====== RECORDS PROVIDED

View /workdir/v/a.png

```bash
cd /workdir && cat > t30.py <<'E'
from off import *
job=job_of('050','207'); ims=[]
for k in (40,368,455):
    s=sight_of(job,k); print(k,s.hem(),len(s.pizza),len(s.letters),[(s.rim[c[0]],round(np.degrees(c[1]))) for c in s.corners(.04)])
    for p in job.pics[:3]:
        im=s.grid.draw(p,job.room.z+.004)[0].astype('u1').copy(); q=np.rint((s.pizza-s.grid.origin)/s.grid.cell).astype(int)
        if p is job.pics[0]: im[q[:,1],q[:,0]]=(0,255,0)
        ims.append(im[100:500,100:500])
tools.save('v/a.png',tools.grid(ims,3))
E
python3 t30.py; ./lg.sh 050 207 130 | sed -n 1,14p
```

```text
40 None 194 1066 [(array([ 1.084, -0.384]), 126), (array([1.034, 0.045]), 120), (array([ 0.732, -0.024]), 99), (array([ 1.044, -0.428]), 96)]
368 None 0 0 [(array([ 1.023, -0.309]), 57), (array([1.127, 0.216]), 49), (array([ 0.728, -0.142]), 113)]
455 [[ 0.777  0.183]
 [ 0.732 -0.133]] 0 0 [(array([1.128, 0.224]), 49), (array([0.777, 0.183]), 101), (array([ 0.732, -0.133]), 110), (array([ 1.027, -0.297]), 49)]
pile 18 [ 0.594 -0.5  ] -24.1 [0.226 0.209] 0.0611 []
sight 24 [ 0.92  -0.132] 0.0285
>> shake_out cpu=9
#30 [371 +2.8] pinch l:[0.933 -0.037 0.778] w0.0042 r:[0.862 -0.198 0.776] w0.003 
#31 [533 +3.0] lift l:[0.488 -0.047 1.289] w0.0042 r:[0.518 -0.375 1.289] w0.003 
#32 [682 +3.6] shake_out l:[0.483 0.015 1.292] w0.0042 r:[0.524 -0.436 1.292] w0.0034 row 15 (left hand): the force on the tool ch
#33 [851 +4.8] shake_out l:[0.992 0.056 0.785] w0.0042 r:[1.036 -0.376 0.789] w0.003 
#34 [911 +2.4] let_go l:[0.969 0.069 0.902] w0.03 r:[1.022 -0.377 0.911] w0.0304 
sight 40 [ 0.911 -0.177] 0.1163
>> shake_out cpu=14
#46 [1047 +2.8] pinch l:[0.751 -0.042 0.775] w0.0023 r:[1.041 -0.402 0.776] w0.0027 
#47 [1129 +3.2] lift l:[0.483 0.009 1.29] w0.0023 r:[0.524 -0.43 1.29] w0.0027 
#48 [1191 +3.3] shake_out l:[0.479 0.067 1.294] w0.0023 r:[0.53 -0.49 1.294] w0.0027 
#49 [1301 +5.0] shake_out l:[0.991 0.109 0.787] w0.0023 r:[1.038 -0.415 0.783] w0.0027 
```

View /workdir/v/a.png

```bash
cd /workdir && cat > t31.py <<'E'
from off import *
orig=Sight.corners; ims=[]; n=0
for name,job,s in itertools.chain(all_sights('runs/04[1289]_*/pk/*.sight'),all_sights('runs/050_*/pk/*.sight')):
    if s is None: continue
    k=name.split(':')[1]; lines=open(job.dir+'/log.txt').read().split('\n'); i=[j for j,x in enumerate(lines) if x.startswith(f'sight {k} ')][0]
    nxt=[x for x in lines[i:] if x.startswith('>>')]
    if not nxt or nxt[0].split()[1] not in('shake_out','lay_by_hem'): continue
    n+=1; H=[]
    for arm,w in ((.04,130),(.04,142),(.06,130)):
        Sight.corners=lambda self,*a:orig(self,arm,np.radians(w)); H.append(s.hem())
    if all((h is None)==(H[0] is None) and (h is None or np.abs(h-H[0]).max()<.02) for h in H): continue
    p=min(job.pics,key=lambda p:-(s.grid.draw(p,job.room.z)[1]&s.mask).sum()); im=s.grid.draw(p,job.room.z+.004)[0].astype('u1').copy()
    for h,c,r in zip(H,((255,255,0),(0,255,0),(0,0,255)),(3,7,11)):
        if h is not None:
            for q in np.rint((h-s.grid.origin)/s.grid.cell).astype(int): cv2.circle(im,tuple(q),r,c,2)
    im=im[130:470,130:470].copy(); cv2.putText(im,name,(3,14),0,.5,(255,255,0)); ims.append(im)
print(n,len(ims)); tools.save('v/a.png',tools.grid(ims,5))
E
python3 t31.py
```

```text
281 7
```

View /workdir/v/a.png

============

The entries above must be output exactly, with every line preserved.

View /workdir/v/a.png

```bash
cd /workdir && cat > t30.py <<'E'
from off import *
job=job_of('050','207'); ims=[]
for k in (40,368,455):
    s=sight_of(job,k); print(k,s.hem(),len(s.pizza),len(s.letters),[(s.rim[c[0]],round(np.degrees(c[1]))) for c in s.corners(.04)])
    for p in job.pics[:3]:
        im=s.grid.draw(p,job.room.z+.004)[0].astype('u1').copy(); q=np.rint((s.pizza-s.grid.origin)/s.grid.cell).astype(int)
        if p is job.pics[0]: im[q[:,1],q[:,0]]=(0,255,0)
        ims.append(im[100:500,100:500])
tools.save('v/a.png',tools.grid(ims,3))
E
python3 t30.py; ./lg.sh 050 207 130 | sed -n 1,14p
```

```text
40 None 194 1066 [(array([ 1.084, -0.384]), 126), (array([1.034, 0.045]), 120), (array([ 0.732, -0.024]), 99), (array([ 1.044, -0.428]), 96)]
368 None 0 0 [(array([ 1.023, -0.309]), 57), (array([1.127, 0.216]), 49), (array([ 0.728, -0.142]), 113)]
455 [[ 0.777  0.183]
 [ 0.732 -0.133]] 0 0 [(array([1.128, 0.224]), 49), (array([0.777, 0.183]), 101), (array([ 0.732, -0.133]), 110), (array([ 1.027, -0.297]), 49)]
pile 18 [ 0.594 -0.5  ] -24.1 [0.226 0.209] 0.0611 []
sight 24 [ 0.92  -0.132] 0.0285
>> shake_out cpu=9
#30 [371 +2.8] pinch l:[0.933 -0.037 0.778] w0.0042 r:[0.862 -0.198 0.776] w0.003 
#31 [533 +3.0] lift l:[0.488 -0.047 1.289] w0.0042 r:[0.518 -0.375 1.289] w0.003 
#32 [682 +3.6] shake_out l:[0.483 0.015 1.292] w0.0042 r:[0.524 -0.436 1.292] w0.0034 row 15 (left hand): the force on the tool ch
#33 [851 +4.8] shake_out l:[0.992 0.056 0.785] w0.0042 r:[1.036 -0.376 0.789] w0.003 
#34 [911 +2.4] let_go l:[0.969 0.069 0.902] w0.03 r:[1.022 -0.377 0.911] w0.0304 
sight 40 [ 0.911 -0.177] 0.1163
>> shake_out cpu=14
#46 [1047 +2.8] pinch l:[0.751 -0.042 0.775] w0.0023 r:[1.041 -0.402 0.776] w0.0027 
#47 [1129 +3.2] lift l:[0.483 0.009 1.29] w0.0023 r:[0.524 -0.43 1.29] w0.0027 
#48 [1191 +3.3] shake_out l:[0.479 0.067 1.294] w0.0023 r:[0.53 -0.49 1.294] w0.0027 
#49 [1301 +5.0] shake_out l:[0.991 0.109 0.787] w0.0023 r:[1.038 -0.415 0.783] w0.0027 
```

View /workdir/v/a.png

```bash
cd /workdir && cat > t31.py <<'E'
from off import *
orig=Sight.corners; ims=[]; n=0
for name,job,s in itertools.chain(all_sights('runs/04[1289]_*/pk/*.sight'),all_sights('runs/050_*/pk/*.sight')):
    if s is None: continue
    k=name.split(':')[1]; lines=open(job.dir+'/log.txt').read().split('\n'); i=[j for j,x in enumerate(lines) if x.startswith(f'sight {k} ')][0]
    nxt=[x for x in lines[i:] if x.startswith('>>')]
    if not nxt or nxt[0].split()[1] not in('shake_out','lay_by_hem'): continue
    n+=1; H=[]
    for arm,w in ((.04,130),(.04,142),(.06,130)):
        Sight.corners=lambda self,*a:orig(self,arm,np.radians(w)); H.append(s.hem())
    if all((h is None)==(H[0] is None) and (h is None or np.abs(h-H[0]).max()<.02) for h in H): continue
    p=min(job.pics,key=lambda p:-(s.grid.draw(p,job.room.z)[1]&s.mask).sum()); im=s.grid.draw(p,job.room.z+.004)[0].astype('u1').copy()
    for h,c,r in zip(H,((255,255,0),(0,255,0),(0,0,255)),(3,7,11)):
        if h is not None:
            for q in np.rint((h-s.grid.origin)/s.grid.cell).astype(int): cv2.circle(im,tuple(q),r,c,2)
    im=im[130:470,130:470].copy(); cv2.putText(im,name,(3,14),0,.5,(255,255,0)); ims.append(im)
print(n,len(ims)); tools.save('v/a.png',tools.grid(ims,5))
E
python3 t31.py
```

```text
281 7
```

View /workdir/v/a.png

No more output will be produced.